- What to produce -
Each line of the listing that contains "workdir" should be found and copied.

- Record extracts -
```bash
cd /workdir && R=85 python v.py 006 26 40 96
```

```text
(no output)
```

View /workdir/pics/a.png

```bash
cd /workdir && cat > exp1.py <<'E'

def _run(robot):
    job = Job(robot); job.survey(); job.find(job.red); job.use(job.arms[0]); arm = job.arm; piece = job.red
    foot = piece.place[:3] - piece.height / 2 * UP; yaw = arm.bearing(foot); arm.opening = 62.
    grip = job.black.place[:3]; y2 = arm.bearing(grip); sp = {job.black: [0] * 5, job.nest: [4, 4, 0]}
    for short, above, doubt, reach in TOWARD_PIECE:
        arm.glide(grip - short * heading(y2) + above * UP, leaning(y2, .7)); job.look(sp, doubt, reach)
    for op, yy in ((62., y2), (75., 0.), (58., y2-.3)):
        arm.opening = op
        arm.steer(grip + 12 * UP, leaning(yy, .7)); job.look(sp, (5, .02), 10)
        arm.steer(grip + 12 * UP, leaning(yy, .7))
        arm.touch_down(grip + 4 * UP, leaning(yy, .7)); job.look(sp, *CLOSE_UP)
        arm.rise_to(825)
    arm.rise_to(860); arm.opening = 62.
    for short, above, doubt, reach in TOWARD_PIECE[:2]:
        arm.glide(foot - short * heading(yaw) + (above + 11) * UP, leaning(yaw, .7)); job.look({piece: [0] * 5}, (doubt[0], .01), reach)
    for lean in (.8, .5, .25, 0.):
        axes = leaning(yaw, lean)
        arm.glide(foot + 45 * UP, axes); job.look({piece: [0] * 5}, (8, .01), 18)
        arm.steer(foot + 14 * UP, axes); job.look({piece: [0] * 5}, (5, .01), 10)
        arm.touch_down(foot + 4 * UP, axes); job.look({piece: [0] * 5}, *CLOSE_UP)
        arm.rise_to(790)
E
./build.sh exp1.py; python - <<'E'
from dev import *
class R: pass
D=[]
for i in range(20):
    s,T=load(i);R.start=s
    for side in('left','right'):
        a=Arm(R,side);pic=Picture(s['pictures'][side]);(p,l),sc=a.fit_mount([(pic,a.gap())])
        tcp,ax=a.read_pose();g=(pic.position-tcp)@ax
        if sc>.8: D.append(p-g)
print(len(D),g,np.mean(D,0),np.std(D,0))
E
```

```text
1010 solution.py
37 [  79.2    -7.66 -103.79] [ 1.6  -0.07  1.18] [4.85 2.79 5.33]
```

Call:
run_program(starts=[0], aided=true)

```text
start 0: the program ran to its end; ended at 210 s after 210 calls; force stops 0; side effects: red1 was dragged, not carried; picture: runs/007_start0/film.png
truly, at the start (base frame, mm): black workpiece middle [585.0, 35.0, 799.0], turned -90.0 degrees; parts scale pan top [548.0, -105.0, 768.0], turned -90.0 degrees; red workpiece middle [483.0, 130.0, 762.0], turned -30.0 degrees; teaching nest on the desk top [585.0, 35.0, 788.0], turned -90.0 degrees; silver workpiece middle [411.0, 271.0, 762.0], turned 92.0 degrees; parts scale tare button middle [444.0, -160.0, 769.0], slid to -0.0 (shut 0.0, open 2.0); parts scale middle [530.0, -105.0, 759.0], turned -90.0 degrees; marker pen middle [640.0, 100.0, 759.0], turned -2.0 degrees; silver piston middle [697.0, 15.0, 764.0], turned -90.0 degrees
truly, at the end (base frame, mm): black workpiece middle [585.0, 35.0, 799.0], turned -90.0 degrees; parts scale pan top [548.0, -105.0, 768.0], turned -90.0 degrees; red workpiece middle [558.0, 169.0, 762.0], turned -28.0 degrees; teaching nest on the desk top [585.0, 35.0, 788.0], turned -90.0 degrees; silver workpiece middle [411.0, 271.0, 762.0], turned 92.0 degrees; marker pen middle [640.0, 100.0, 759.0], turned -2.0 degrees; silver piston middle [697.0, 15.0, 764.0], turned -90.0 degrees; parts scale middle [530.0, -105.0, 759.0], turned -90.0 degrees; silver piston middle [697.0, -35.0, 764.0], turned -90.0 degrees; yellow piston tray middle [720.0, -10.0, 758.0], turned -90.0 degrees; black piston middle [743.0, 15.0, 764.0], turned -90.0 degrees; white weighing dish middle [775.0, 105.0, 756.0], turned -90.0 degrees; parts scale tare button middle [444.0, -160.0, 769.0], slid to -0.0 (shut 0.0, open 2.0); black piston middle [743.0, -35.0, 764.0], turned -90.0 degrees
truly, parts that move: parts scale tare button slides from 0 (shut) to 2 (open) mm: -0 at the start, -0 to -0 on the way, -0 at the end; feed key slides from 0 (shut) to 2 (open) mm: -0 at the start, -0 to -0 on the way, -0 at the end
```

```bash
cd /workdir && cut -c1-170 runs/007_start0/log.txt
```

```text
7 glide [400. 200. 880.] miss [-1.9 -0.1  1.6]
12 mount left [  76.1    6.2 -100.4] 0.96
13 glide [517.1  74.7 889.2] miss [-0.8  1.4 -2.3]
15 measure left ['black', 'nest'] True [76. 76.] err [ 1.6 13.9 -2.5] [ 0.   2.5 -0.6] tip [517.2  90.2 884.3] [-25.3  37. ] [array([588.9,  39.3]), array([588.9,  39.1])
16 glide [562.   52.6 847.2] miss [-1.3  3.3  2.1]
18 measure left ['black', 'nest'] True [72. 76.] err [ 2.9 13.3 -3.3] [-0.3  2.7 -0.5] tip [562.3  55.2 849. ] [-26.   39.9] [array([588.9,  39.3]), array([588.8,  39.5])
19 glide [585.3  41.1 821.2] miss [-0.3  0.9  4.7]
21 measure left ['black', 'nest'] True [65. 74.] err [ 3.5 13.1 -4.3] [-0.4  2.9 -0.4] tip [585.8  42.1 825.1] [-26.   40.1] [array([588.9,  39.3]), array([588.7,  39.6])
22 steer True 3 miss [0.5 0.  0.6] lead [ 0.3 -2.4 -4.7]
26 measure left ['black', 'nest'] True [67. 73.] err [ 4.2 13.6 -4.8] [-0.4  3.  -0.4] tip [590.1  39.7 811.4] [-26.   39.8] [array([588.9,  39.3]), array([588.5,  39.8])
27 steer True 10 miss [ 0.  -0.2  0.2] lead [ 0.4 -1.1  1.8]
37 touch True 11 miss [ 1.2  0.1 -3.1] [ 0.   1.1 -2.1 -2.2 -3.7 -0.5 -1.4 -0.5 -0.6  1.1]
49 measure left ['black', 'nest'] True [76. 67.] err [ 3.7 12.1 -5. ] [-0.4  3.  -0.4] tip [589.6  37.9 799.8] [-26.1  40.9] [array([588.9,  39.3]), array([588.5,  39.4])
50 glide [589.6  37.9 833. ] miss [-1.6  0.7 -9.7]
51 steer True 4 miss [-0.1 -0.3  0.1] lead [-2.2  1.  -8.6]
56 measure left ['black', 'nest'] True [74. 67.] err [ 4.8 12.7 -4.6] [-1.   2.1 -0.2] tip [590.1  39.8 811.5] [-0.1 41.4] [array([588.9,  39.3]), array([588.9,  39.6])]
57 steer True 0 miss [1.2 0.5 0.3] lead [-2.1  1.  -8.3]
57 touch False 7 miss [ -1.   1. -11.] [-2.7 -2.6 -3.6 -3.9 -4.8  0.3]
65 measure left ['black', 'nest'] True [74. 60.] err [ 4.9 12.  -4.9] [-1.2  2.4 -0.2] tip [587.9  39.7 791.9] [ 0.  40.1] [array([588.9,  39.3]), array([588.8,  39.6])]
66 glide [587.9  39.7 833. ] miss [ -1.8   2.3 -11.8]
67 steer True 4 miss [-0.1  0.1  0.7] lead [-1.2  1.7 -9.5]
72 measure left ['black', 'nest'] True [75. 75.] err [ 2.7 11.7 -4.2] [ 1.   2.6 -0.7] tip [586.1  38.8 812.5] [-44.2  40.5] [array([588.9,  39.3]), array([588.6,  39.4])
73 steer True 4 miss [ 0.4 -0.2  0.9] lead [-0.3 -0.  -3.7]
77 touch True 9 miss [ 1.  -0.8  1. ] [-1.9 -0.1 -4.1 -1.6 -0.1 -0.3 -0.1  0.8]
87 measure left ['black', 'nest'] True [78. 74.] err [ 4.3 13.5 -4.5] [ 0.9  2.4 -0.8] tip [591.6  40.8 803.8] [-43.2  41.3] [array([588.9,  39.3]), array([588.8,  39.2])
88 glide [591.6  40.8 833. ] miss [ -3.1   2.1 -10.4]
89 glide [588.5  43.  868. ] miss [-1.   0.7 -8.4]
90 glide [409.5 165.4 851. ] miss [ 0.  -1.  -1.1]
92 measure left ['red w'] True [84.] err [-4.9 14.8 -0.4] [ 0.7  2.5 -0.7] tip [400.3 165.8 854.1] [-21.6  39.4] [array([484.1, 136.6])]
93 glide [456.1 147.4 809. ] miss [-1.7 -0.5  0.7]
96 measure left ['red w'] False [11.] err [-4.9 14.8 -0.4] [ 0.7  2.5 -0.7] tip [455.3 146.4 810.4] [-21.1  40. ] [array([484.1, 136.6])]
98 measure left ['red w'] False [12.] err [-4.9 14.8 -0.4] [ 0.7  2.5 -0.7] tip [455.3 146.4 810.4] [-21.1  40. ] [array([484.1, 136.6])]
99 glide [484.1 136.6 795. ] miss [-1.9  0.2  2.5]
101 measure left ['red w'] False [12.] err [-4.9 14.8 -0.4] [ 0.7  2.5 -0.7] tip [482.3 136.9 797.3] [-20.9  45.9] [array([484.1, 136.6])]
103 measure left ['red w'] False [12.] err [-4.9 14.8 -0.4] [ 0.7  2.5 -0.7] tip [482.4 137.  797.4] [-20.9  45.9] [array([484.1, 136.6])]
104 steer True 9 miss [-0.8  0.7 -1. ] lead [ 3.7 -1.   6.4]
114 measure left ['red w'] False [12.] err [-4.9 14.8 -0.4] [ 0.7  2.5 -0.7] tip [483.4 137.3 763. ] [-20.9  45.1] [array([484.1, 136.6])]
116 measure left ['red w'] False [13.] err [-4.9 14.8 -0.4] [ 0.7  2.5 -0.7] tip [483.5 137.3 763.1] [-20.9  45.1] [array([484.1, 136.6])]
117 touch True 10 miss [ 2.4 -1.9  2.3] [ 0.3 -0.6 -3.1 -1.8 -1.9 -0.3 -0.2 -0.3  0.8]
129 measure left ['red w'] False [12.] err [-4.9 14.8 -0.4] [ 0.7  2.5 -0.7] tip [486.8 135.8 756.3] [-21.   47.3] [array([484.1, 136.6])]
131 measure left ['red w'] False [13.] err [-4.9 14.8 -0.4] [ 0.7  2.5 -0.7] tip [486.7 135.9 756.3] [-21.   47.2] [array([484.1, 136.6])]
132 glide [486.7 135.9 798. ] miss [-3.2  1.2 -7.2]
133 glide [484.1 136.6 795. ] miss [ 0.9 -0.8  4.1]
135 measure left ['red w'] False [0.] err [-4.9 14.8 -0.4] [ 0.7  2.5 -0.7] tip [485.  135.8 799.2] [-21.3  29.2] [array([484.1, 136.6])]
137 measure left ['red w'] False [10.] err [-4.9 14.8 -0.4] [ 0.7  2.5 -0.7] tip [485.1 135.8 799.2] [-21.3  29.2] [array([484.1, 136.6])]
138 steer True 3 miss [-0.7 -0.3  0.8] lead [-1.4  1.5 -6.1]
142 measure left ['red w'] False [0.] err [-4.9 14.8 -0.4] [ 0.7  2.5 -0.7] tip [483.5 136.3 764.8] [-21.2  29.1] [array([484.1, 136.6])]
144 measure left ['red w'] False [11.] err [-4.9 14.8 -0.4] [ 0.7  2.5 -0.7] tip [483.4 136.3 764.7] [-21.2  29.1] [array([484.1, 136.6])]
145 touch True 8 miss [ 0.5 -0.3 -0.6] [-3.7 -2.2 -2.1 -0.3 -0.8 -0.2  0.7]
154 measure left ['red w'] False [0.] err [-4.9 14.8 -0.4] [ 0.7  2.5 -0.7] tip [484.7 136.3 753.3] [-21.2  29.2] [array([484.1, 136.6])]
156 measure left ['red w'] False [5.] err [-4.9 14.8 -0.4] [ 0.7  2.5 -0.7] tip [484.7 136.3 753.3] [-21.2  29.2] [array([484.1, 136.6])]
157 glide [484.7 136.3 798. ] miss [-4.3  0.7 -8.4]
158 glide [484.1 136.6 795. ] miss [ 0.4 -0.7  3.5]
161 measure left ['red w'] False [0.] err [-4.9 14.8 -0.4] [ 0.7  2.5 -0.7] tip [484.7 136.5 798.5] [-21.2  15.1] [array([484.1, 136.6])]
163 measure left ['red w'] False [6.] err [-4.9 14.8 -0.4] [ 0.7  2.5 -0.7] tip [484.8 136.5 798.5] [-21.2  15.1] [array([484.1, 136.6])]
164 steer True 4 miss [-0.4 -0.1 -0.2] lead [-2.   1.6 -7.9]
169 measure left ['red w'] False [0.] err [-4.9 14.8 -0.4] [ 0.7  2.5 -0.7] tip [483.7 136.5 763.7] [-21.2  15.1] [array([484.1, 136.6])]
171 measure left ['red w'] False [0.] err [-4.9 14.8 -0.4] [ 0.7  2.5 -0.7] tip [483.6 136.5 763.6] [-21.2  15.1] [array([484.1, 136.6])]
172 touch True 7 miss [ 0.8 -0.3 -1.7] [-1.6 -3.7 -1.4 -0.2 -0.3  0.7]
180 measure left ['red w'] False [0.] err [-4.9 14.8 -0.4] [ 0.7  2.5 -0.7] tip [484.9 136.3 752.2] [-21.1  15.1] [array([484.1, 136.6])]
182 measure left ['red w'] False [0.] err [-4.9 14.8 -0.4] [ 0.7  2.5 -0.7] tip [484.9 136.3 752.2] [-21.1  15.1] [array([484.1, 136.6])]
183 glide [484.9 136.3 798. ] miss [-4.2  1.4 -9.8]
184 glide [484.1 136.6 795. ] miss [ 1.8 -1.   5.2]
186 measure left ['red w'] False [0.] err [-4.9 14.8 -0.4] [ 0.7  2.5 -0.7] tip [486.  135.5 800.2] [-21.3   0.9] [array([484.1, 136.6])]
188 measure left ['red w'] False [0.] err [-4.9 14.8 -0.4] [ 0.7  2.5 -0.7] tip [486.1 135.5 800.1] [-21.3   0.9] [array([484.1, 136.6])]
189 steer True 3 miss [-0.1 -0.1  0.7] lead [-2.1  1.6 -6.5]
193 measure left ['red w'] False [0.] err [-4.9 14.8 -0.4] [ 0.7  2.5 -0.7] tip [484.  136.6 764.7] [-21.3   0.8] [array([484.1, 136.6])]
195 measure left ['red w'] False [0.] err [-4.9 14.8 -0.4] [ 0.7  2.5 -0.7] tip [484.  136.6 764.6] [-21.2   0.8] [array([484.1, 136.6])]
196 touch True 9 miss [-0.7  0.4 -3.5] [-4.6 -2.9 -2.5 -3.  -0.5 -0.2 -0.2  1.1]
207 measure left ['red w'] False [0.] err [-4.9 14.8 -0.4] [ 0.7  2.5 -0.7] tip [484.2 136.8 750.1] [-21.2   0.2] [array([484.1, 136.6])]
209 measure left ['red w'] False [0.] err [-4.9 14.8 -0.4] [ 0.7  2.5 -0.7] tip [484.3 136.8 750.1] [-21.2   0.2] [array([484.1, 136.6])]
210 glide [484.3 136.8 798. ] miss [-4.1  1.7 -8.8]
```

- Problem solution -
cd /workdir && R=85 python v.py 006 26 40 96
View /workdir/pics/a.png
cd /workdir && cat > exp1.py <<'E'
cd /workdir && cut -c1-170 runs/007_start0/log.txt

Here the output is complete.